Torna l'incubo calcio-scommesse. Martedì mattina carabinieri e componenti della squadra Mobile si sono presentati nella sede di dodici club di A, B e C per delle perquisizioni. I club sono Ascoli, Catanzaro, Chievo, Crotone, Fermana, Lecce, Lumezzane, Piacenza, Reggina, Sassari Torres, Siena e Taranto. Secondo i Pm Filippo Beatrice e Giuseppe Narducci "deve essere approfondita la posizione della società di calcio dell'Udinese".
Non si tratterà forse dello stesso choc che scosse l'Italia calcistica nella primavera del 1980, quando le forze dell'ordine entrarono negli stadi italiani e ne uscirono con molti campioni ammanettati, ma di sicuro un nuovo scandalo scommesse sarebbe il colpo di grazia su un calcio già profondamente prostrato dagli ultimi scandali. L'inchiesta sul calcio scommesse è condotta dalla Direzione distrettuale antimafia di Napoli e riguardarebbe un giro di scommesse via internet che avrebbe portato a presunti condizionamenti su gare del campionato di serie A in corso.
I club coinvolti sono 12, di cui quattro di A (Chievo, Lecce, Reggina e Siena). A questi va aggiunta la posizione dell'Udinese che, secondo quanto dichiarato dai pm che si stanno occupando dell'inchiesta, è da approfondire. "La società Udinese è stata quasi certamente contattata da persone tesserate per la società di calcio del Siena al fine di condizionarne la partita poi conclusasi con il risultato di 1-0 per la squadra toscana". E' quanto si afferma nel decreto di perquisizione emesso oggi dai pm Filippo Beatrice e Giuseppe Narducci.
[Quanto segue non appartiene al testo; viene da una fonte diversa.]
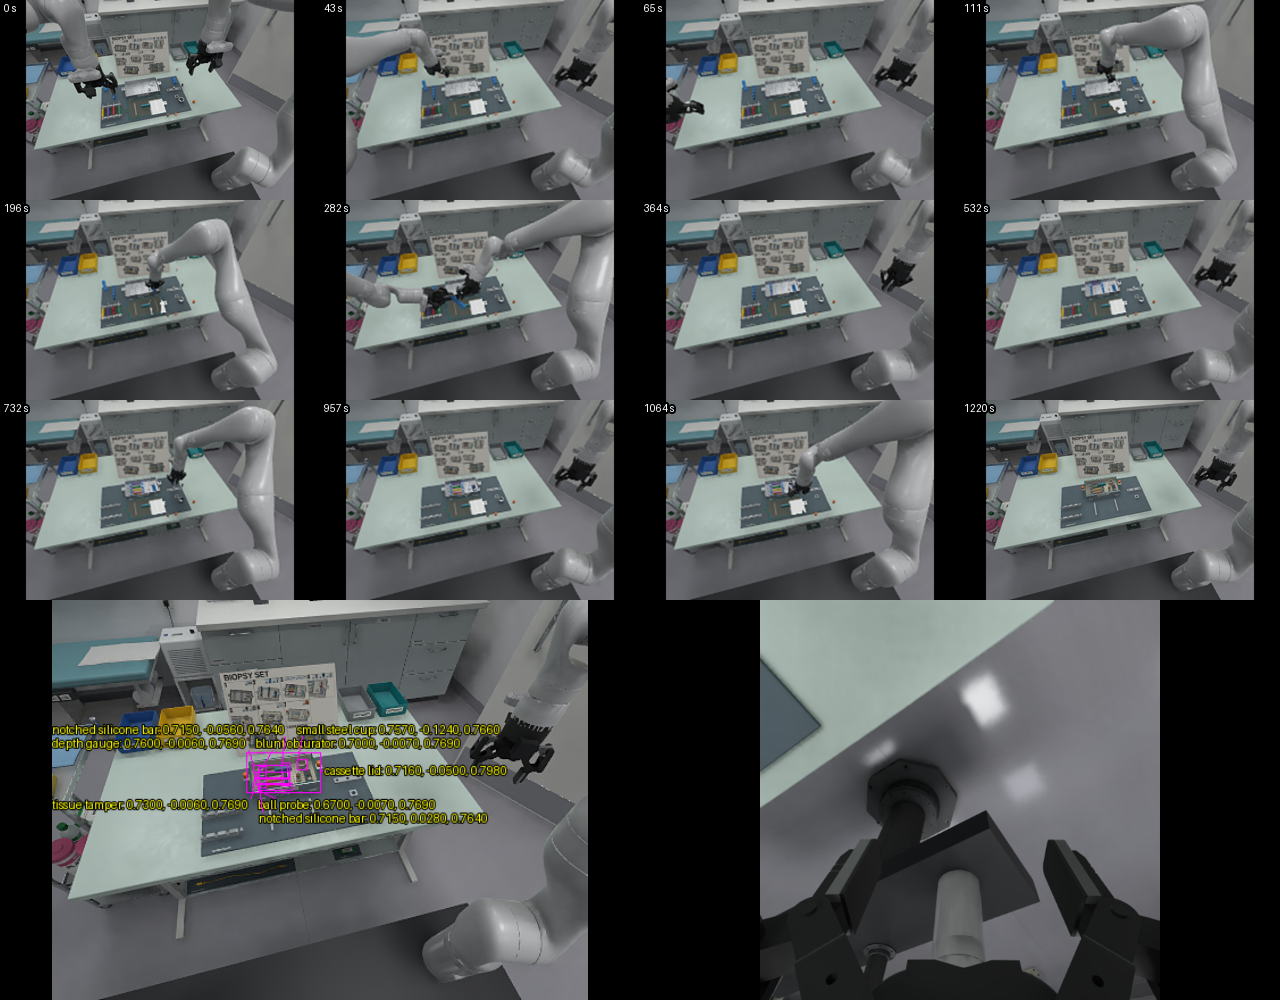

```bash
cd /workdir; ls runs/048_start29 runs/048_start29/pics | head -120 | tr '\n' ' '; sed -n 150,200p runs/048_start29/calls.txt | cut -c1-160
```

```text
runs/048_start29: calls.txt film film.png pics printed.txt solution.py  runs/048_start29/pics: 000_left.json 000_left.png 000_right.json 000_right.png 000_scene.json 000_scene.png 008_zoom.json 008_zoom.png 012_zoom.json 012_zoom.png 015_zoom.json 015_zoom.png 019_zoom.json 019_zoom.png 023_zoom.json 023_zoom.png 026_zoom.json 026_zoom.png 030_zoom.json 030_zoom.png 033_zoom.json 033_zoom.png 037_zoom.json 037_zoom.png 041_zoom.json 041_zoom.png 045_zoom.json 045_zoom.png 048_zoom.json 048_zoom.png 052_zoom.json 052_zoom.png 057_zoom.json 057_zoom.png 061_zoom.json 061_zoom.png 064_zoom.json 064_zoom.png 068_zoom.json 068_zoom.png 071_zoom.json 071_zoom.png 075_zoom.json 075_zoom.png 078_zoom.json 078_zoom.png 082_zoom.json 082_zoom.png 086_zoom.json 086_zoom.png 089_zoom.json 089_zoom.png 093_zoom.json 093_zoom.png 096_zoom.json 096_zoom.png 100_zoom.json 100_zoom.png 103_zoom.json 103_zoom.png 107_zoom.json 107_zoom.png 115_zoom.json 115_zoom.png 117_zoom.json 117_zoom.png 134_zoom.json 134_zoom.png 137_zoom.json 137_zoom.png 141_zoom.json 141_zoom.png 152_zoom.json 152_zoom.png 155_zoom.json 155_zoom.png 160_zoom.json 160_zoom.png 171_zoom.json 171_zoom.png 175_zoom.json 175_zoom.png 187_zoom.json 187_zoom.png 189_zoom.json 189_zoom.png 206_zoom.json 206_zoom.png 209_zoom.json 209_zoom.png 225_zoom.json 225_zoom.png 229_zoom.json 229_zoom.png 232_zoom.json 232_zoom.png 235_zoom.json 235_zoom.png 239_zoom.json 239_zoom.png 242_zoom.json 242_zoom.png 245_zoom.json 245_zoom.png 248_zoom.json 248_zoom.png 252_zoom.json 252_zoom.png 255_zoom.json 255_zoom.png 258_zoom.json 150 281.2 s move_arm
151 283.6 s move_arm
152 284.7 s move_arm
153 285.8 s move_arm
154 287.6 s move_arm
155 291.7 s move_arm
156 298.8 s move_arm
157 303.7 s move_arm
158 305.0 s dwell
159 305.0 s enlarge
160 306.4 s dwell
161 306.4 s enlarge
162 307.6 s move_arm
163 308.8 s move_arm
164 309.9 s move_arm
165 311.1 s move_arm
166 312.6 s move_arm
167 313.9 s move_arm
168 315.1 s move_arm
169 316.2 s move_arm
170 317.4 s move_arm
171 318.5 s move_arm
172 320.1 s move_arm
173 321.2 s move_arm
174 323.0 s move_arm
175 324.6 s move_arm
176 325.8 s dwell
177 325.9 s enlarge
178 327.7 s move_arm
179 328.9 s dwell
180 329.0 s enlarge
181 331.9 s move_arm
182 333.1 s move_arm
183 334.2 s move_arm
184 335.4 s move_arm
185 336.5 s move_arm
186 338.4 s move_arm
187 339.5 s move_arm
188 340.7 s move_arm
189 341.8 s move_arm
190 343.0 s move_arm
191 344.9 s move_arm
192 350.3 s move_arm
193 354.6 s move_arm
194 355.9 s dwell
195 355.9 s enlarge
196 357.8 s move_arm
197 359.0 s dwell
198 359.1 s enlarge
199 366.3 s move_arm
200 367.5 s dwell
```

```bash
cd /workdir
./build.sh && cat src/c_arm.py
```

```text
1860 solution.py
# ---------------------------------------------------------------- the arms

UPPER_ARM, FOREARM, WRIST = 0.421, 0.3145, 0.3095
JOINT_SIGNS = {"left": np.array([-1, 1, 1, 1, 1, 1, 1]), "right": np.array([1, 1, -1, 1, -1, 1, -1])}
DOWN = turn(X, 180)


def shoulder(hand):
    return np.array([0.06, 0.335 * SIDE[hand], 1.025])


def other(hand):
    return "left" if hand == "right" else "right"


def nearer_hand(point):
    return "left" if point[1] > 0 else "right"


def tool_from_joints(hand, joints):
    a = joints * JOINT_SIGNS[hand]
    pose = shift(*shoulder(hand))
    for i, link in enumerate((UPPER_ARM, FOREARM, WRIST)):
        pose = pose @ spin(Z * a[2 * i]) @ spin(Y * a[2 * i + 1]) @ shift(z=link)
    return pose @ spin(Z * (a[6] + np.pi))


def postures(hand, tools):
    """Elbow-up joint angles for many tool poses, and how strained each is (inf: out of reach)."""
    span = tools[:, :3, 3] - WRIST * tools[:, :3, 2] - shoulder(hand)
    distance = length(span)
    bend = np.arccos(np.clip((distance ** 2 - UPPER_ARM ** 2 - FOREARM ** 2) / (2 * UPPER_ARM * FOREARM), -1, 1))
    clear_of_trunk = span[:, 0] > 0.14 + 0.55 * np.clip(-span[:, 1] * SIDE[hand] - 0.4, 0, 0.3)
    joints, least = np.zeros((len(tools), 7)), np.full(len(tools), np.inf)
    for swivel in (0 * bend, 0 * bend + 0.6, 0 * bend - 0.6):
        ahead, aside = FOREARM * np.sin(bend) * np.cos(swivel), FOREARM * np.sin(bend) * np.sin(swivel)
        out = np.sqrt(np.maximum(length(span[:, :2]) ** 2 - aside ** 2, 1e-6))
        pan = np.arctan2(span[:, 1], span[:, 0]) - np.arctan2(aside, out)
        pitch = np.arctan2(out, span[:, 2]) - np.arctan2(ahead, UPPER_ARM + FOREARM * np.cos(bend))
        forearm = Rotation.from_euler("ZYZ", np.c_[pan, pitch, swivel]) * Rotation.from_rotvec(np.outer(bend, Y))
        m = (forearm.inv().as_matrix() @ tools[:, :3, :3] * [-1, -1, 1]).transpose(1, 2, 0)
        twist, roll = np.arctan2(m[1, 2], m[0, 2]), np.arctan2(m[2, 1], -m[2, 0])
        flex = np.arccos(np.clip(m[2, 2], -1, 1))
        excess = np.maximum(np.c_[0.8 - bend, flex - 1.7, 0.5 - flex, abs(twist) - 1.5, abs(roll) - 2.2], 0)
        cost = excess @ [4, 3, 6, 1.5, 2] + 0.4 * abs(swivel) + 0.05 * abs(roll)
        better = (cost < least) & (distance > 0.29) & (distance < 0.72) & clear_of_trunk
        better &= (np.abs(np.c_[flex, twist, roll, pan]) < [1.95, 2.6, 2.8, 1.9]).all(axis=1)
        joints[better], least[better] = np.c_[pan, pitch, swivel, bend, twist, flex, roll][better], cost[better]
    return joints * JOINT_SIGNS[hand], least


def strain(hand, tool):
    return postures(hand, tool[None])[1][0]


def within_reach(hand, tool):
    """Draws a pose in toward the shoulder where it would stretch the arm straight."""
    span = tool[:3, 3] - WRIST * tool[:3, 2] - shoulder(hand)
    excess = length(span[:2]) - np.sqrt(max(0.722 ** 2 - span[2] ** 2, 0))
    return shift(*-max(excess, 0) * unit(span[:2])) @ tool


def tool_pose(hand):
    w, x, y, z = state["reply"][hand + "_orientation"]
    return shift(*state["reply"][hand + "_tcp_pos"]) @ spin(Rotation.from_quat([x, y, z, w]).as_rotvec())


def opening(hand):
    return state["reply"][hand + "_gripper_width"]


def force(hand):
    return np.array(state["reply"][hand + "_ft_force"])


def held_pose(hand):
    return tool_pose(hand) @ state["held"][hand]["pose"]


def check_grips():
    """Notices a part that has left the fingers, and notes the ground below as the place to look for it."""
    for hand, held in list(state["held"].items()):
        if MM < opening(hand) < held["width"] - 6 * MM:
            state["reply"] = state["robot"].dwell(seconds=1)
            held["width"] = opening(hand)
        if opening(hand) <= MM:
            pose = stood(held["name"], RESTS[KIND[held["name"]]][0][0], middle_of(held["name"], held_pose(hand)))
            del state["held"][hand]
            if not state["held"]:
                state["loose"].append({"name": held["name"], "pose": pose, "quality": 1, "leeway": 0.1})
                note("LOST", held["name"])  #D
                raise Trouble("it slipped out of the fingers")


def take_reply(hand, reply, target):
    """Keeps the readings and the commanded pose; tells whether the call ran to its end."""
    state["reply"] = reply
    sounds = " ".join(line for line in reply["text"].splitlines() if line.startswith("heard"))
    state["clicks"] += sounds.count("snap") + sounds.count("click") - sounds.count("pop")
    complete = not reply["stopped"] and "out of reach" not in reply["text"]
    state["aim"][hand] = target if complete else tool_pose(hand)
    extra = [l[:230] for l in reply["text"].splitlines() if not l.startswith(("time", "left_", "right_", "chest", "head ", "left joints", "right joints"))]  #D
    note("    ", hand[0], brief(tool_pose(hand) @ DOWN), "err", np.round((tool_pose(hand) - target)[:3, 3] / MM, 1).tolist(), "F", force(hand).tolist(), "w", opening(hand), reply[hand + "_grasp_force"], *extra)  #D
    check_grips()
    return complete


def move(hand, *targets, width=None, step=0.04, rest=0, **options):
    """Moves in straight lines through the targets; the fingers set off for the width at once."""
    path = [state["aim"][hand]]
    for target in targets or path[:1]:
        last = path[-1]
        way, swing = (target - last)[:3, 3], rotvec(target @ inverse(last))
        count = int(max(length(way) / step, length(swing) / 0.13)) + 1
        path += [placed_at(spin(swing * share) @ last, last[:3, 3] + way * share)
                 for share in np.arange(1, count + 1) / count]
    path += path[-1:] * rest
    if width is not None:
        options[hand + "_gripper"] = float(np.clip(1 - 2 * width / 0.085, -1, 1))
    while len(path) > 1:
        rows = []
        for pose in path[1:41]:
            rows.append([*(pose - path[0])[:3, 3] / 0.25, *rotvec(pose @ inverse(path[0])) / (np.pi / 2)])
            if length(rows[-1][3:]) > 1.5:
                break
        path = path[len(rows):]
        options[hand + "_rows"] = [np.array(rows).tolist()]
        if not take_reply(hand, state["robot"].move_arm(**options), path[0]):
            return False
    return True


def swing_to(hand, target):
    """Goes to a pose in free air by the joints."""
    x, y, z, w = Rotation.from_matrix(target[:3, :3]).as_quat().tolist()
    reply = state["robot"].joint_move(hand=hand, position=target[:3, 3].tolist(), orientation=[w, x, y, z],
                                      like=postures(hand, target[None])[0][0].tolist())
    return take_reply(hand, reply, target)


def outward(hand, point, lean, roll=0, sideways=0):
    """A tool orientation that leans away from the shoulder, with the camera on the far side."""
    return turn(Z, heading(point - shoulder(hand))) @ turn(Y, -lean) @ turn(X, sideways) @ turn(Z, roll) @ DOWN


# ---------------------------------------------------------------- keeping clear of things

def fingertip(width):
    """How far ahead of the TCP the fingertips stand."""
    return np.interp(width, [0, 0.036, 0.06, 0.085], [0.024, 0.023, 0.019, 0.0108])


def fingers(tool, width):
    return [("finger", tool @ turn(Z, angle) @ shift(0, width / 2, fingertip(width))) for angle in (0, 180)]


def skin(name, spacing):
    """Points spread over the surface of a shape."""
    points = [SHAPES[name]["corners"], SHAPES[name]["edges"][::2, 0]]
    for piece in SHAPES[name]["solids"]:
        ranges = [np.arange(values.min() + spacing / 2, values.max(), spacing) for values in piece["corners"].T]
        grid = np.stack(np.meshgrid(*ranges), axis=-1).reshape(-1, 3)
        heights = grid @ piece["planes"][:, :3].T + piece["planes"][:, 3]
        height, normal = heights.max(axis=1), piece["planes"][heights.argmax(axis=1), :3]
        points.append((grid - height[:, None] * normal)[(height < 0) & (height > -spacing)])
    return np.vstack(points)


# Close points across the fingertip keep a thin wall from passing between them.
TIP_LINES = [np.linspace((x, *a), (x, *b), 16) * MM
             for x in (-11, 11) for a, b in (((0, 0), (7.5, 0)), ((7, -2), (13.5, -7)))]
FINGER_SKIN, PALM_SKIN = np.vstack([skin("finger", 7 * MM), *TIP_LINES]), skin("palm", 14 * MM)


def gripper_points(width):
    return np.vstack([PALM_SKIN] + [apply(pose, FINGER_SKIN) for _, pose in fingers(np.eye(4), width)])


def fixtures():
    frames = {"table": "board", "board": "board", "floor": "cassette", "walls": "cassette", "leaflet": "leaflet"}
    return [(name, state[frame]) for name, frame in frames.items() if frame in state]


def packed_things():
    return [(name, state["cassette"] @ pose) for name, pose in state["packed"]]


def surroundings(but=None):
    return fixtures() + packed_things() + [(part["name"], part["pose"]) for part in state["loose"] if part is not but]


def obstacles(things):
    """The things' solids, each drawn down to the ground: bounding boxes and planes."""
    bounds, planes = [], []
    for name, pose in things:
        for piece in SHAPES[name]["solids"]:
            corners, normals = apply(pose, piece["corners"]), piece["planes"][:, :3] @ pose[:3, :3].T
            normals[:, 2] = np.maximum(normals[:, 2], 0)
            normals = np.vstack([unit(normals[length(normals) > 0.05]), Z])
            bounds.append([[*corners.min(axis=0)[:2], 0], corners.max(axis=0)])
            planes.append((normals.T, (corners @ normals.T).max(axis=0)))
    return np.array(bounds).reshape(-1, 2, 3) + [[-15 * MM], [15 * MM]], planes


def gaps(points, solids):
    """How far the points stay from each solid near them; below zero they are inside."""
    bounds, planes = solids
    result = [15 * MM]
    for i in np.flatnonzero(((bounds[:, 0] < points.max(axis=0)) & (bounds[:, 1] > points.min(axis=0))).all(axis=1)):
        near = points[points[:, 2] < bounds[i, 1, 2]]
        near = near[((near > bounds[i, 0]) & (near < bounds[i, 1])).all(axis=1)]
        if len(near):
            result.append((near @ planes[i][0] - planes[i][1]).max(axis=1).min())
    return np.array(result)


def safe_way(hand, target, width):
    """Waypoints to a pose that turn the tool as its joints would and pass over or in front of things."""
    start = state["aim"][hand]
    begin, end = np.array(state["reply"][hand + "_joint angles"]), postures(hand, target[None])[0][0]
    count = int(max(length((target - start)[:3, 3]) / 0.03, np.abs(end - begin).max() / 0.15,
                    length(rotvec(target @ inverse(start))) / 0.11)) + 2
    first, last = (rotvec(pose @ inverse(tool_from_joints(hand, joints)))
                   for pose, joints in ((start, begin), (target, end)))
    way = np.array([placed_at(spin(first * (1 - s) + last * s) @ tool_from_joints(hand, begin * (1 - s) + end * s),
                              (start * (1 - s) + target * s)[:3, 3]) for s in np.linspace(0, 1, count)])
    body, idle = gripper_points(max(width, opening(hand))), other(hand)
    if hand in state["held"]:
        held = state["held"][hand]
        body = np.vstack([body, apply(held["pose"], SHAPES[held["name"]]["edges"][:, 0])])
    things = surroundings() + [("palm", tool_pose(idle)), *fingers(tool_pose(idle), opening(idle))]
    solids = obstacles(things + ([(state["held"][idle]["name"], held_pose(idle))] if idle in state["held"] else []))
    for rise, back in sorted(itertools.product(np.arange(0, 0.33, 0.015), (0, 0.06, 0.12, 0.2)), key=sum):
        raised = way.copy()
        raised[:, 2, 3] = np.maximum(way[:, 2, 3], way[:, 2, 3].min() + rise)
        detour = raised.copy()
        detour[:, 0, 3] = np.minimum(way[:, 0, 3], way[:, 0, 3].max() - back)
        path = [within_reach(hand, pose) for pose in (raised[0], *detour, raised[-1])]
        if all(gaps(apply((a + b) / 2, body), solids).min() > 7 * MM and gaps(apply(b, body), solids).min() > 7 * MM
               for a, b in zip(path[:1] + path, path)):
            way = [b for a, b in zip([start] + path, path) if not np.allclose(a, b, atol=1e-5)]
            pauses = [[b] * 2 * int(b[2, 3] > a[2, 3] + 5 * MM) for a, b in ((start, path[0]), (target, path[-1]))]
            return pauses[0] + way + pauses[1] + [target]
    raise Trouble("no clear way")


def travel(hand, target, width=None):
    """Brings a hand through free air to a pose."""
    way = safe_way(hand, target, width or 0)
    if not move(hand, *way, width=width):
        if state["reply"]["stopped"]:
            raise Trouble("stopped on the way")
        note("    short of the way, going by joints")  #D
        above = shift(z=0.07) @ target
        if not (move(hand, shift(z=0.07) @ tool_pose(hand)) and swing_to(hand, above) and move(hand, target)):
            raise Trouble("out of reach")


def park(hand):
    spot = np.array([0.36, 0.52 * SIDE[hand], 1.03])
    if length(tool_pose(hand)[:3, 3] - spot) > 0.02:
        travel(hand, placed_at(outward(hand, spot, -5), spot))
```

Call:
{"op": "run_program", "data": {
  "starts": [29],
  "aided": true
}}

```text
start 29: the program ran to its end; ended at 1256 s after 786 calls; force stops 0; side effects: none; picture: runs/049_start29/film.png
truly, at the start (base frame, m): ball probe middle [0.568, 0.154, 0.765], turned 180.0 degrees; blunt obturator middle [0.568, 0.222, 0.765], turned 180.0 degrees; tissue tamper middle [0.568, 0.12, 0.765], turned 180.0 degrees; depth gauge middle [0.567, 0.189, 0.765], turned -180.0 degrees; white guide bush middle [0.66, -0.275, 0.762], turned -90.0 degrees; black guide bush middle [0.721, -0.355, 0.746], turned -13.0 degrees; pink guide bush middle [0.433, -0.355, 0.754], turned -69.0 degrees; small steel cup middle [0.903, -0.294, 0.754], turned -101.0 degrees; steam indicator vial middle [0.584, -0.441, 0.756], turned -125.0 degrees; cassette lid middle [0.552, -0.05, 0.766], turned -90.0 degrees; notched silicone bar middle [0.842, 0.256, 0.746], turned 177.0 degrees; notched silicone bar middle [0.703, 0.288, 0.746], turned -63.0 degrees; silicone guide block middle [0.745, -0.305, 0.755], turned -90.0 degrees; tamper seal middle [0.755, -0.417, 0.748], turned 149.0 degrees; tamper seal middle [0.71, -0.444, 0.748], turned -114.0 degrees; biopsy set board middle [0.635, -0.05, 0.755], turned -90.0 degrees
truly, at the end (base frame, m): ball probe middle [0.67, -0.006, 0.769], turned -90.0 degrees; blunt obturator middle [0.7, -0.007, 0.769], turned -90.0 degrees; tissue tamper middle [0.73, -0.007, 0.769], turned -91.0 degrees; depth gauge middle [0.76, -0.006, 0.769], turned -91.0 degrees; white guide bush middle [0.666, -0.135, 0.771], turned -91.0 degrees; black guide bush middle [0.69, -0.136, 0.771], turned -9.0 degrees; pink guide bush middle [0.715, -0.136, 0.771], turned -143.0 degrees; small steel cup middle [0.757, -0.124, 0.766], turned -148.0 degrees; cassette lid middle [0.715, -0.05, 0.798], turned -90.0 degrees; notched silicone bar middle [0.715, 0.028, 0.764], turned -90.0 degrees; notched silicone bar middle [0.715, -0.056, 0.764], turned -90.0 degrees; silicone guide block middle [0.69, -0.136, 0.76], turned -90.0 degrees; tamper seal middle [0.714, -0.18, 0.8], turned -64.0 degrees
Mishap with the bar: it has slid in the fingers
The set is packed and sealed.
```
La società friulana è stata tirata in ballo per un'intercettazione telefonica del 23 marzo scorso, tra Rossi e Ambrosino, dove si parla di Siena-Udinese (1-0) facendo riferimento "alla possibilità di condizionare - scrivono i pm - l'incontro di calcio al fine di conseguire grosse vincite". Rossi: "Prendiamo trenta-quarantamila euro...". Ambrosino: "Ma chi conoscete, conoscete qualcuno di quella parte?". Rossi: "Boh, non lo so devo vedere gli altri".